Notes on Cultural Transmission, Social Learning, Teaching, and Foraging Cognition

Cultural transmission and social learning

  • Social learning and culture transmission: information transferred from individual to individual through observational learning, teaching, and social interactions. It can be very quick and may span generations, allowing populations to adopt different behaviours without each individual learning from scratch.
  • Key idea: cultural transmission can lead to population- or group-specific customs within the same species.
  • Early large-scale example: Japanese macaques Imo on a beach colony. Initial potato washing observed in a 1-year-old:
    • Imo washed sandy sweet potatoes by swishing in water to remove sand, a behavior not previously seen in the colony.
    • Imo’s peers (1–2 years) adopted potato washing; within 8 years, most adults/mothers learned from their offspring as infants learned to wash as well.
    • At age 4, Imo began wheat washing (washing handfuls of wheat in water). This was more difficult to acquire but still transmitted.
  • Cultural transmission of stone play in Japanese macaques: first seen in a 3-year-old; peers copied, and over time younger animals copied older ones, showing age-based transmission patterns.
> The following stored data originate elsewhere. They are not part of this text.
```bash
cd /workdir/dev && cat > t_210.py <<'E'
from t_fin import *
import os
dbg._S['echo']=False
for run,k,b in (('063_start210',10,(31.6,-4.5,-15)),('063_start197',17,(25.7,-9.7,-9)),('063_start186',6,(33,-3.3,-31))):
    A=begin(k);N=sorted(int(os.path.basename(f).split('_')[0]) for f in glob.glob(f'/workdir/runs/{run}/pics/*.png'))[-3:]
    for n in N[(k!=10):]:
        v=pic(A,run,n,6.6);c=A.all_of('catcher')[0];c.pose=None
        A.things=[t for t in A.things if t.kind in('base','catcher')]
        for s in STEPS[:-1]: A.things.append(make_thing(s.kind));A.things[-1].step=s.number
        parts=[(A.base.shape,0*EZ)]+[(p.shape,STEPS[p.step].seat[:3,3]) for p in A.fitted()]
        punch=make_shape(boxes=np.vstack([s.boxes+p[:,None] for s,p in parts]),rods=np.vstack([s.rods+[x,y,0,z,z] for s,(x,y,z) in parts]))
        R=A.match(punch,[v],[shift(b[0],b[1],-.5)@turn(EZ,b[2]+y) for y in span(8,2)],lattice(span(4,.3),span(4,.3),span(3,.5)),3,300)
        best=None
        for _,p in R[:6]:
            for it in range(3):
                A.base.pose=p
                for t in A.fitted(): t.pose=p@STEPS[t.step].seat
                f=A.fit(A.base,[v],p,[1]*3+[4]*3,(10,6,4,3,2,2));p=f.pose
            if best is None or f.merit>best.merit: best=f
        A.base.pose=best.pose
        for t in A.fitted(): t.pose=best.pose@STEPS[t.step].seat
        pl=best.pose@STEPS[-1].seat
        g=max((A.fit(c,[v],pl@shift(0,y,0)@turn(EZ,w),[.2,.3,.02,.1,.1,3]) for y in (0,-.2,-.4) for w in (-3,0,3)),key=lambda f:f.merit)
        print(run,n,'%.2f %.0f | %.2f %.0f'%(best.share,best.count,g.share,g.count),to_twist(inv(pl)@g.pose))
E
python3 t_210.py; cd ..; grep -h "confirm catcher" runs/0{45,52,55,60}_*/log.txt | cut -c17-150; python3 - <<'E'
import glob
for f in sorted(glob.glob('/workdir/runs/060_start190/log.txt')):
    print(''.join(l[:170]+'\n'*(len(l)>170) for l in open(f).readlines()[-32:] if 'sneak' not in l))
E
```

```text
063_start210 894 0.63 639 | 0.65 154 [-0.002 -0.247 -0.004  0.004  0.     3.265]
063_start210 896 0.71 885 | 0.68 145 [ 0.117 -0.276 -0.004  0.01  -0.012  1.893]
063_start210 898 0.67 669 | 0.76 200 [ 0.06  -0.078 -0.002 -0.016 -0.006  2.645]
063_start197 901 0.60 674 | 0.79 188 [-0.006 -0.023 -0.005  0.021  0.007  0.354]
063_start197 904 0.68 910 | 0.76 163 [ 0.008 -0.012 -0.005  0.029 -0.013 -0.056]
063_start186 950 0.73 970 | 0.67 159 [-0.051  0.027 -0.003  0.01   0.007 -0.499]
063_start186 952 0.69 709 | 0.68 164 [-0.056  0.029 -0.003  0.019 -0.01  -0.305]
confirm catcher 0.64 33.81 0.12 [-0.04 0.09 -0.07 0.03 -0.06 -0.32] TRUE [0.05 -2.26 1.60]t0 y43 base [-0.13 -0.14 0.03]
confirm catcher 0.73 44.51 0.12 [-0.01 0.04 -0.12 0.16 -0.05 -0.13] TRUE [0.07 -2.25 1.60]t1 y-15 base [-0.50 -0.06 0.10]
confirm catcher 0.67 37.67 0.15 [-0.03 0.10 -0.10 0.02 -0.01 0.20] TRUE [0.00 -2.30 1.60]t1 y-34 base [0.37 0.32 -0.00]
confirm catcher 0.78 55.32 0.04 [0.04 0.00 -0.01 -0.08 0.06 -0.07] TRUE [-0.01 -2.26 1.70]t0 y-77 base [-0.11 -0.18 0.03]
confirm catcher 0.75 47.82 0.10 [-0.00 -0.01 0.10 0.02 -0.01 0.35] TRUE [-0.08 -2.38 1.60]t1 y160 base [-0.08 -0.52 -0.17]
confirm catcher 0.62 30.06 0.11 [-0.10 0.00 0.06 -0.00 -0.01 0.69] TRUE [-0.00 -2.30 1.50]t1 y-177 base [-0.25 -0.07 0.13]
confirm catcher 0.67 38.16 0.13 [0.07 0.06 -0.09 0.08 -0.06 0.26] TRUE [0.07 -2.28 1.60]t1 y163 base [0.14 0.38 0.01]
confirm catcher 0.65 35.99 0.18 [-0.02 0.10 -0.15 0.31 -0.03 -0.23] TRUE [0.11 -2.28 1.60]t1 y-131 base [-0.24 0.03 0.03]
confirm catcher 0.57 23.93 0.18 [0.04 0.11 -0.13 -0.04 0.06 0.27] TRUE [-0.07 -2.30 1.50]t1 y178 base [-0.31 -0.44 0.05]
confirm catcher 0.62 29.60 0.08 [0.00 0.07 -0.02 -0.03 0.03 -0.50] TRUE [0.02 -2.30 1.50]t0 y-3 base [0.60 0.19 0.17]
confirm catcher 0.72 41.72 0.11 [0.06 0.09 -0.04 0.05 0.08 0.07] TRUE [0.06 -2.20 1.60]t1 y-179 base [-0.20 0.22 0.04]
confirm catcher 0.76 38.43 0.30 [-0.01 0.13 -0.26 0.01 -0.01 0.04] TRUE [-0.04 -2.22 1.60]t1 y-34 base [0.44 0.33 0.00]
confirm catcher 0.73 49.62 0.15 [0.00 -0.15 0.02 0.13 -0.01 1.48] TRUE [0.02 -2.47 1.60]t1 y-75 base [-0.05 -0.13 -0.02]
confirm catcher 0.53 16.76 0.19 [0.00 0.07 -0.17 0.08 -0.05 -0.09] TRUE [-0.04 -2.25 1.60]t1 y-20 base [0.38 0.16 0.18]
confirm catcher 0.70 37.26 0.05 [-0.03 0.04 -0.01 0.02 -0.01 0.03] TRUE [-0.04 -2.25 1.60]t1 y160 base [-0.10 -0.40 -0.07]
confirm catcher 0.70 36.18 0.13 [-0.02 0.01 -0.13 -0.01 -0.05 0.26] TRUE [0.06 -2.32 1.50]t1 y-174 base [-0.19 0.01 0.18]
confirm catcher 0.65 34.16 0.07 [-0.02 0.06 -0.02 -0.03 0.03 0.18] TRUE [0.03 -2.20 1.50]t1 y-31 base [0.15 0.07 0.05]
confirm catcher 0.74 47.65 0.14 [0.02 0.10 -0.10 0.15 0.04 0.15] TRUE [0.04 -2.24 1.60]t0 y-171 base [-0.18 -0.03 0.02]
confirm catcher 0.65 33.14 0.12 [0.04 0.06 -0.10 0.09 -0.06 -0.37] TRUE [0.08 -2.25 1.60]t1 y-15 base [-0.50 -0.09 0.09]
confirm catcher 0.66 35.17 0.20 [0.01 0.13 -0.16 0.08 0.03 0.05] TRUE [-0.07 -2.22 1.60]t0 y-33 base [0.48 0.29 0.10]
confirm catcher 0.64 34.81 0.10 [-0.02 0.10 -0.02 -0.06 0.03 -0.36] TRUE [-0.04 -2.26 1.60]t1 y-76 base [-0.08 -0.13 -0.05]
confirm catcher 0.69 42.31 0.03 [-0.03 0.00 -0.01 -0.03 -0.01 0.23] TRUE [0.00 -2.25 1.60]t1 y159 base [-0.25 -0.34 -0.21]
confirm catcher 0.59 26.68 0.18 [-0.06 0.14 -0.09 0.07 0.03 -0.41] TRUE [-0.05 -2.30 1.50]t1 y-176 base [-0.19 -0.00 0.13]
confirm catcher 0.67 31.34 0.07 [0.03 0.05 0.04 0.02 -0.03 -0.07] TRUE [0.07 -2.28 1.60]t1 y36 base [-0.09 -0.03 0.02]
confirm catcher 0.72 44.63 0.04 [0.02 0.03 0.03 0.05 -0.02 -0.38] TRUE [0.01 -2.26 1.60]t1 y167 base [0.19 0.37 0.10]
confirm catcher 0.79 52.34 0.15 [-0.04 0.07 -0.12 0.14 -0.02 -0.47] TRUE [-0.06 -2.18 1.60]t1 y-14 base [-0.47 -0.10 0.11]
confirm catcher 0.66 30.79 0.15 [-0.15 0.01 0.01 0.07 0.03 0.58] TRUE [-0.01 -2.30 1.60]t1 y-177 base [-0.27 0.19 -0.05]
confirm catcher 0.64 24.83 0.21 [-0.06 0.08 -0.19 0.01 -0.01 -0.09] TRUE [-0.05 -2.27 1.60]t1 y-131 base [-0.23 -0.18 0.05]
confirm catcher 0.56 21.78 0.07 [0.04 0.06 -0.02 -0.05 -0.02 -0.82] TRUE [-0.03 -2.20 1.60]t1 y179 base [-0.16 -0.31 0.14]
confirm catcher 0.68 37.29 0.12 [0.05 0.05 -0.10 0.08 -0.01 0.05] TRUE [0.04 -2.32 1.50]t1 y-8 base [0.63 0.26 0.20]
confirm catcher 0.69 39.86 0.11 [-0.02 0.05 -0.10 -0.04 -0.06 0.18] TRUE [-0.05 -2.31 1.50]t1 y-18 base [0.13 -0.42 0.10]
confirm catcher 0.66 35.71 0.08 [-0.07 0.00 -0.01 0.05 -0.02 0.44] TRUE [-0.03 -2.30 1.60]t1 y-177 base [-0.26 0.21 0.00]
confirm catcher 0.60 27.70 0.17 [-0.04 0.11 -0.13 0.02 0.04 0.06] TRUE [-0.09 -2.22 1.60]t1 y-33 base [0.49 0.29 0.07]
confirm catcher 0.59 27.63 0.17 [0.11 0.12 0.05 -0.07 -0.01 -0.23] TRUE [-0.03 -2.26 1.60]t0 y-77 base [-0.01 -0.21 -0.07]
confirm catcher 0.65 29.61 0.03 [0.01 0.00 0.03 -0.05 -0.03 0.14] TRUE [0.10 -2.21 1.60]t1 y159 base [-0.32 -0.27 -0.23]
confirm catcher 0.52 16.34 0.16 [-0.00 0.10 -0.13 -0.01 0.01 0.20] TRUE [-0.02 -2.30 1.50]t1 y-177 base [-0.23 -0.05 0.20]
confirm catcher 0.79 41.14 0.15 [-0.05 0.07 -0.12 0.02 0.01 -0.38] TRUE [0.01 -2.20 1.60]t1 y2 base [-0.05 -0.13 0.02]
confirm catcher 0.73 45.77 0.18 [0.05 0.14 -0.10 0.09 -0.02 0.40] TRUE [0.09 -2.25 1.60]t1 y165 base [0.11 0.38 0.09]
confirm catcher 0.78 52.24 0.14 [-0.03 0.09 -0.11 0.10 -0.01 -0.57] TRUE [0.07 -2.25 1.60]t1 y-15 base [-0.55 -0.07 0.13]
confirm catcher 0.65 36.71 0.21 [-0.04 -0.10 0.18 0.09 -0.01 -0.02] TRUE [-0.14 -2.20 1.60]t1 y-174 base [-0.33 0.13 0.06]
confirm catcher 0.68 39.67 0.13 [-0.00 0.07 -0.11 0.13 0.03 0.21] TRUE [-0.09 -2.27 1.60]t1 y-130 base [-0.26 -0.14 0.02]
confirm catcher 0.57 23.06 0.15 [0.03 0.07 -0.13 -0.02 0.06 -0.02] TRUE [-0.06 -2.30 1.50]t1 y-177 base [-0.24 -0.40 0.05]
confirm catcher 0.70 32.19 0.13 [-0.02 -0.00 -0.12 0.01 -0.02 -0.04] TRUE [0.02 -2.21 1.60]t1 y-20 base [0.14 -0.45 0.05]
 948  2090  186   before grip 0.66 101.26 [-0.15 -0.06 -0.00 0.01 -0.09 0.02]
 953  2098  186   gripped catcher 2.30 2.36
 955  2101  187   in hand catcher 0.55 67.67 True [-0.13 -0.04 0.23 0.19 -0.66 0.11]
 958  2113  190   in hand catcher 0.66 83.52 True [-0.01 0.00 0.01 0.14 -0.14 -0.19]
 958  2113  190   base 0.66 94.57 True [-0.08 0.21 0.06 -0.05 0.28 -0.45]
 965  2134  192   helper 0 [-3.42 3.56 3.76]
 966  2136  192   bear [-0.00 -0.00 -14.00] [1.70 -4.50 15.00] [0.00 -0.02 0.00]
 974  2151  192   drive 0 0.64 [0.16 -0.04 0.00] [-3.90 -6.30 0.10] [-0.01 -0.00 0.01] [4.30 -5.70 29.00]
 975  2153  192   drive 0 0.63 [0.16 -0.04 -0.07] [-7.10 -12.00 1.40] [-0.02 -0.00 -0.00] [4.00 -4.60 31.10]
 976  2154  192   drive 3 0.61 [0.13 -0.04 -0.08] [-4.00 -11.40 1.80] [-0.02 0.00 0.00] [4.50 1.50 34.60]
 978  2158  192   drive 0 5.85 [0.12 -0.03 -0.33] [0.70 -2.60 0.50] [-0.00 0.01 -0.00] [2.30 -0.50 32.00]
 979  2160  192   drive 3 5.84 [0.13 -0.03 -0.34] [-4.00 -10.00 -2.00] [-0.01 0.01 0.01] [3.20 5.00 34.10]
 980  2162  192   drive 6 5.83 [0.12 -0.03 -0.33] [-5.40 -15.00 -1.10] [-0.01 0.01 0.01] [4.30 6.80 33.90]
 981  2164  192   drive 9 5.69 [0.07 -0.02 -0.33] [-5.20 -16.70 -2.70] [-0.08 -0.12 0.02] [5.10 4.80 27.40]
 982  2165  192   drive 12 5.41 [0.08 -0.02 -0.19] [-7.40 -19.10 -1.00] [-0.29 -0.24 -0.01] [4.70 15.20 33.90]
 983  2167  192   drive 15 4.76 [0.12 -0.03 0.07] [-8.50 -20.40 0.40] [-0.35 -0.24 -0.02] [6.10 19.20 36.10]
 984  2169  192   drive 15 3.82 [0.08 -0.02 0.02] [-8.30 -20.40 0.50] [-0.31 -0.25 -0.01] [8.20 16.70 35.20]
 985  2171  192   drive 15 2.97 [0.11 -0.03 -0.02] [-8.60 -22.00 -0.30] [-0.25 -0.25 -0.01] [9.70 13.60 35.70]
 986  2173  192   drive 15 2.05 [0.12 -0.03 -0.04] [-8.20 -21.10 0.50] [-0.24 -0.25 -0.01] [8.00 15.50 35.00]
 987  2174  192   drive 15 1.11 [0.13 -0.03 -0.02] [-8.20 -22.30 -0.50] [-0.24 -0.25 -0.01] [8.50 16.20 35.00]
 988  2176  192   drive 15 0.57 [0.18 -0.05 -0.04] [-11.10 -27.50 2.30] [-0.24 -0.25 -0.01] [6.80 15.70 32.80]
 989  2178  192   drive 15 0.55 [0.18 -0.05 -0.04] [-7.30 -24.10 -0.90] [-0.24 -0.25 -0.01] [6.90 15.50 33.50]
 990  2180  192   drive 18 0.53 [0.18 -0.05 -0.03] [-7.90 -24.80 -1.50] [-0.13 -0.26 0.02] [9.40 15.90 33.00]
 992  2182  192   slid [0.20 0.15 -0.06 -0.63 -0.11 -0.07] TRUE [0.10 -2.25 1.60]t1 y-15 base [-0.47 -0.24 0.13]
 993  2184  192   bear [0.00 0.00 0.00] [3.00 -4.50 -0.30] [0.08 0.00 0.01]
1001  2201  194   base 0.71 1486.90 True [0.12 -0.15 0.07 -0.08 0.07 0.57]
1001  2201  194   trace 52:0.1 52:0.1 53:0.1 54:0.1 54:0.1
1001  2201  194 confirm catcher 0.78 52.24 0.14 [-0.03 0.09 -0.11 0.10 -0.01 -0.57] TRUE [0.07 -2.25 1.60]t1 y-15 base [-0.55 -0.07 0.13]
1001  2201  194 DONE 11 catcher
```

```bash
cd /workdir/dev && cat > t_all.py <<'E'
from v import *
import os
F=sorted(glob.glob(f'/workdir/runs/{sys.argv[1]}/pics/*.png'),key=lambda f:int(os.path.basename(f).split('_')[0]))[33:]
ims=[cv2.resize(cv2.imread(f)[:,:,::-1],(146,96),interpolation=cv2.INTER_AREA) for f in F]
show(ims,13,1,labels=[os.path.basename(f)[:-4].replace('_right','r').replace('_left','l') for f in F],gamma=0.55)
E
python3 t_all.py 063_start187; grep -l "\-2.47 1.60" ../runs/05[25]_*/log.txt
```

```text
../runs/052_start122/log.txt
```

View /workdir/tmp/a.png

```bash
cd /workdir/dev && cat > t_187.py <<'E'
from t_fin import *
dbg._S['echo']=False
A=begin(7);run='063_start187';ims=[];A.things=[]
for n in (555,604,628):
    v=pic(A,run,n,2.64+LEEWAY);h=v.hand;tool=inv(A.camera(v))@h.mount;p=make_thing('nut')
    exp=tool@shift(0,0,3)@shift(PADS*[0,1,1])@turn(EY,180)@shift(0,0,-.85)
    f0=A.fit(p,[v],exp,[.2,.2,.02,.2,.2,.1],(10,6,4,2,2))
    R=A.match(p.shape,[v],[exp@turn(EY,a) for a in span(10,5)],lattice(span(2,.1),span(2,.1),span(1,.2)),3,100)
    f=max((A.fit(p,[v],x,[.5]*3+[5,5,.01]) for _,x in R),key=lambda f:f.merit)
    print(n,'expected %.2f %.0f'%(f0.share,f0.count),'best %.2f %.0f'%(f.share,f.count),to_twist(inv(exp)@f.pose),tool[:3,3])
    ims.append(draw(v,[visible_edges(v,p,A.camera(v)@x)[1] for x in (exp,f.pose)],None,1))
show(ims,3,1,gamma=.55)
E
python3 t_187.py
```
  • Observed patterns across populations: frequency and duration of stone play varies with age (younger animals: short, vigorous bouts; older animals: fewer, longer bouts). Hypothesized to aid visual perception and cognitive skill development in the young, while potentially delaying cognitive degeneration in older individuals.
  • Cross-species documentation of cultural transmission in primates:
    • Chimpanzees in different populations use different tools, gestures, sounds; variation across populations.
    • In zoos, raspberries are a sound cue present in some populations but not others; introduced by a younger animal from another population, and then adopted by others.
    • Capuchins: some populations wipe citrus fruits on fur, which seems to reduce insect load; observed in some populations only.
    • Tool use for opening palm nuts observed in some long-term chimp sites (4 of 7) and not others.
  • Ear grass behaviour in Julie’s group: a sanctuary chimp named Julie began placing grass in her left ear; younger chimps copied this, leading to many individuals wearing ear grass in Julie’s group; transmission persisted after Julie’s death.
  • definitional terms: social learning involves an observer learning from a model (demonstrator, tutor); the model and observer roles are variable across studies.
  • social learning is not automatic: other processes can cause group change without social learning, notably social facilitation and local enhancement.
  • Social facilitation: presence of conspecifics increases an observer’s comfort and activity (e.g., group foraging increases intake per minute), but does not imply learning via observation.
  • Local enhancement: observing others in a location or activity increases the likelihood that an observer will engage in the same activity, regardless of whether the observer learns the exact method.
  • Distinguishing social facilitation vs local enhancement (capuchin study): a test animal and three conditions (alone; group present but not feeding; group present and feeding familiar food). If the test animal eats the same novel food as the nearby group’s feeding, this suggests local enhancement; if the test animal’s food consumption increases with the presence of others but in the absence of others eating, this suggests social facilitation. The study showed both phenomena depending on setup.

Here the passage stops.